The agreement allows the arbitrator to require the Plaintiff to pay the
arbitration costs and fees. (See
Arbitration Agreement: “the
Arbitrator may reallocate such fees and costs in the arbitration award, giving
due consideration to the individual employee’s ability to pay.”) Such an award of fees is in the sole
discretion of the arbitrator. (See
Arbitration Agreement: “Any issue
regarding the payment of fees of costs, and any disputes about the manner of
proceeding shall be decided by the Arbitrator selected.”) During oral argument, Defendant agreed that
this clause could be severed from the agreement. The Court does so.
The Court GRANTS the petition to compel
arbitration as to the fifth cause of action, with the exception of severing the
ability of the arbitrator to award costs or fees against Plaintiff.
b.
The Case is Stayed as to the Other Causes
of Action
Defendants
argue that under the FAA, the remaining claims must be stayed pending
arbitration. Plaintiff argues that judicial economy would not be served by
staying the case.
Defendants’
legal argument is correct. The Court
will stay the remaining causes of action.

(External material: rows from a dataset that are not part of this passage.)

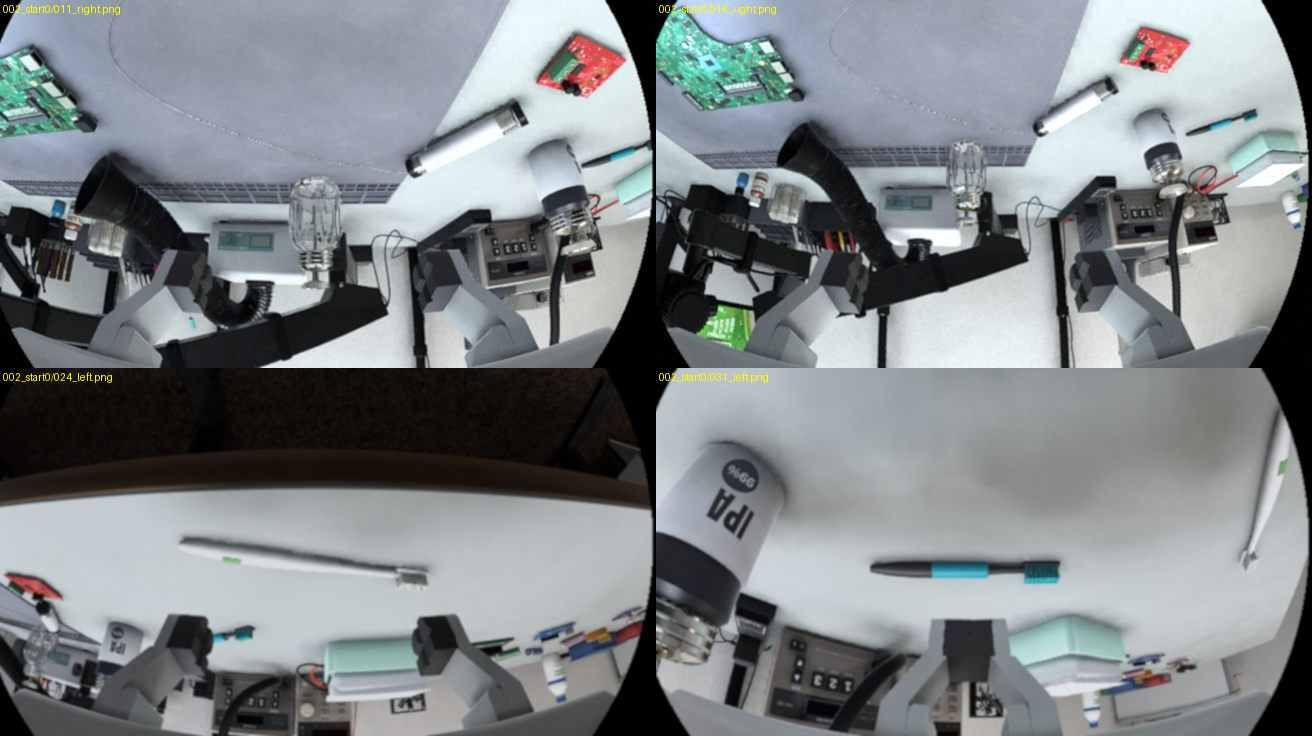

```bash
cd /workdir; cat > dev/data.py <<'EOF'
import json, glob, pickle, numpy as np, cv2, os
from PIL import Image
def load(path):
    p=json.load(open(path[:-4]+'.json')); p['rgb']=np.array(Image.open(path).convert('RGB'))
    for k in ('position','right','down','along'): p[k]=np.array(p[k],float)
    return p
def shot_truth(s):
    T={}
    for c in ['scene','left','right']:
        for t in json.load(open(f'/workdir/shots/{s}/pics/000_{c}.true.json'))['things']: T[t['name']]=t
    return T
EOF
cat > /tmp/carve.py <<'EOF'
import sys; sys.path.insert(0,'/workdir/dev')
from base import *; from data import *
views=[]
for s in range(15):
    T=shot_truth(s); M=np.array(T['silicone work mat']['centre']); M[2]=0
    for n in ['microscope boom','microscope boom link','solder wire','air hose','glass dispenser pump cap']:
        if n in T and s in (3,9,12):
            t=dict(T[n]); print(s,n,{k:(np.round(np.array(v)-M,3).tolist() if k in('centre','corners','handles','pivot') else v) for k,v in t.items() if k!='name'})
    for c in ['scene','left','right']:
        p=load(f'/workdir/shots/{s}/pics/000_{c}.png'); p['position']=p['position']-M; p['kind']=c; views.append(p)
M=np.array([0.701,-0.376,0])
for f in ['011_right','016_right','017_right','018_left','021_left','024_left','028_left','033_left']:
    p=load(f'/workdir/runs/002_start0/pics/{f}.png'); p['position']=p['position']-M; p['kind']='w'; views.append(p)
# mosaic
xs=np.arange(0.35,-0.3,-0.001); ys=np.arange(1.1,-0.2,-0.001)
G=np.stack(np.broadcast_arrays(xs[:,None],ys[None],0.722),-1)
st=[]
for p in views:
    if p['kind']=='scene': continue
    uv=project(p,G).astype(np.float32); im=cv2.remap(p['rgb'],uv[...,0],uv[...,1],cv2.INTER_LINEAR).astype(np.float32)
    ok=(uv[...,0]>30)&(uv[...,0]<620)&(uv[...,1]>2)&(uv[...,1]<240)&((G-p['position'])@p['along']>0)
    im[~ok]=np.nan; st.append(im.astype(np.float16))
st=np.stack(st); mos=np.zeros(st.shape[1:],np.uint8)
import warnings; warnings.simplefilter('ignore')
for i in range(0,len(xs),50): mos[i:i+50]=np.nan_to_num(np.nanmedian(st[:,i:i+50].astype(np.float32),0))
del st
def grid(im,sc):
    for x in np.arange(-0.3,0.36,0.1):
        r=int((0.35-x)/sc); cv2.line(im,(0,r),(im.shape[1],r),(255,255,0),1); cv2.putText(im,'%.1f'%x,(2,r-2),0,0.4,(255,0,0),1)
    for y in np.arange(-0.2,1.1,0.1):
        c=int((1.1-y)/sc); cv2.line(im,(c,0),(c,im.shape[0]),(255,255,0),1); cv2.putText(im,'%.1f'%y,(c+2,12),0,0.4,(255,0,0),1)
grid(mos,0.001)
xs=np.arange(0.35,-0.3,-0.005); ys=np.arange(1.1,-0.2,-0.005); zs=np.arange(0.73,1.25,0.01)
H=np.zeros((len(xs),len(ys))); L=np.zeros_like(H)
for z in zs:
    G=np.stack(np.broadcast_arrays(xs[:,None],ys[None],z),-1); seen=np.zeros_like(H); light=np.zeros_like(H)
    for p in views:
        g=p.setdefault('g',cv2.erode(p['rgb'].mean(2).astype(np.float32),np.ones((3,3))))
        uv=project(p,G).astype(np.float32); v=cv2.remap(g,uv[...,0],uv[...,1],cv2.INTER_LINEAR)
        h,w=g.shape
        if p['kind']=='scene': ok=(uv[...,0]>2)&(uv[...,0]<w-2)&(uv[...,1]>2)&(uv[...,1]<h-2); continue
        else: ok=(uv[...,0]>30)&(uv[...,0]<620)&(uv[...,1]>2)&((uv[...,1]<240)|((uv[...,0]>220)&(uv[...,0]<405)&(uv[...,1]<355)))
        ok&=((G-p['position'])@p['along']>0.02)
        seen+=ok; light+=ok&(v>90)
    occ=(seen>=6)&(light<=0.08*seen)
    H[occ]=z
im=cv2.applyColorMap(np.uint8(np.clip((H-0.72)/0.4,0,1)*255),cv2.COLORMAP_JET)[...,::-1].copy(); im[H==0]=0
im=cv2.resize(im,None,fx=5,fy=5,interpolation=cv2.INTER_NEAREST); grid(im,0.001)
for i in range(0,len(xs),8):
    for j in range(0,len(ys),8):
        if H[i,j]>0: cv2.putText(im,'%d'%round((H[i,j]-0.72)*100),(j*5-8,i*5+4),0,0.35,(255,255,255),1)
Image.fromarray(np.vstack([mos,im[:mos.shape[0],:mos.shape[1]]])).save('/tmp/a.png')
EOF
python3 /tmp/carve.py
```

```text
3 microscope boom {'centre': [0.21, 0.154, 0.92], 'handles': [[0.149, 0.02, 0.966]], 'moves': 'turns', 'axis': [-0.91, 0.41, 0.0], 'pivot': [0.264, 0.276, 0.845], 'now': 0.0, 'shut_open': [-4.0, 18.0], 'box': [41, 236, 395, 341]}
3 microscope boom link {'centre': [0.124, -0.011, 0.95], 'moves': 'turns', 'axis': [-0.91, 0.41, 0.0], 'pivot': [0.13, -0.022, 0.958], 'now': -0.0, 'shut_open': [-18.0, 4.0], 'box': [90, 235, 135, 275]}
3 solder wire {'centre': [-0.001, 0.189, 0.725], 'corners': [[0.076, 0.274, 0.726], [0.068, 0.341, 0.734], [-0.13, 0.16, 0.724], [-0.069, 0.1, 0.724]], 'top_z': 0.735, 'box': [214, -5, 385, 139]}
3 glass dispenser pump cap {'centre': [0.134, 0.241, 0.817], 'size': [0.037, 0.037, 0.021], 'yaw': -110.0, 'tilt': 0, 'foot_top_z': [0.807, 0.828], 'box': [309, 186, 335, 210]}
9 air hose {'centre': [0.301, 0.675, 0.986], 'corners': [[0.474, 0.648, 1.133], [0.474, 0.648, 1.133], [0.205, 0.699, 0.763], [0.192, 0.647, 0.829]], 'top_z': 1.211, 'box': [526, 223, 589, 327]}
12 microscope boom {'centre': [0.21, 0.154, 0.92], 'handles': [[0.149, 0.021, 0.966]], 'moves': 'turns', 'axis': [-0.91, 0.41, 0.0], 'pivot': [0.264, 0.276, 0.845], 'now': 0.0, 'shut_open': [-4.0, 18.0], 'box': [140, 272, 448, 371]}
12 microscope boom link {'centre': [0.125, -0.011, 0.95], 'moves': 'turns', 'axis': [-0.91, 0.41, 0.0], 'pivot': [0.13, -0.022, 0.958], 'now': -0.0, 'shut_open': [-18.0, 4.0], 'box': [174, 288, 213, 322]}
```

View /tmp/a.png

However, as the Court stated during oral argument, Plaintiff is the
master of his complaint. If Plaintiff
decides to dismiss his fifth cause of action, the arbitration becomes moot, and
Plaintiff could proceed to trial on March 25, 2024 on the remaining causes of
action. Should Plaintiff choose to do
so, Plaintiff may return to Court with a motion dismissing his fifth cause of
action and asking the Court to lift the stay.
IV.
Conclusion
Defendants Guy F. Atkinson Construction, LLC and Clark Construction
Group – California, LP’s Petition to Compel Arbitration of Plaintiff’s Fifth
Cause of Action and Stay the Remainder of the Litigation is GRANTED.
The Court schedules as status conference re arbitration for June
18, 2024. The parties are to file a Joint
Status Conference Report 5 court days prior to the status conference hearing.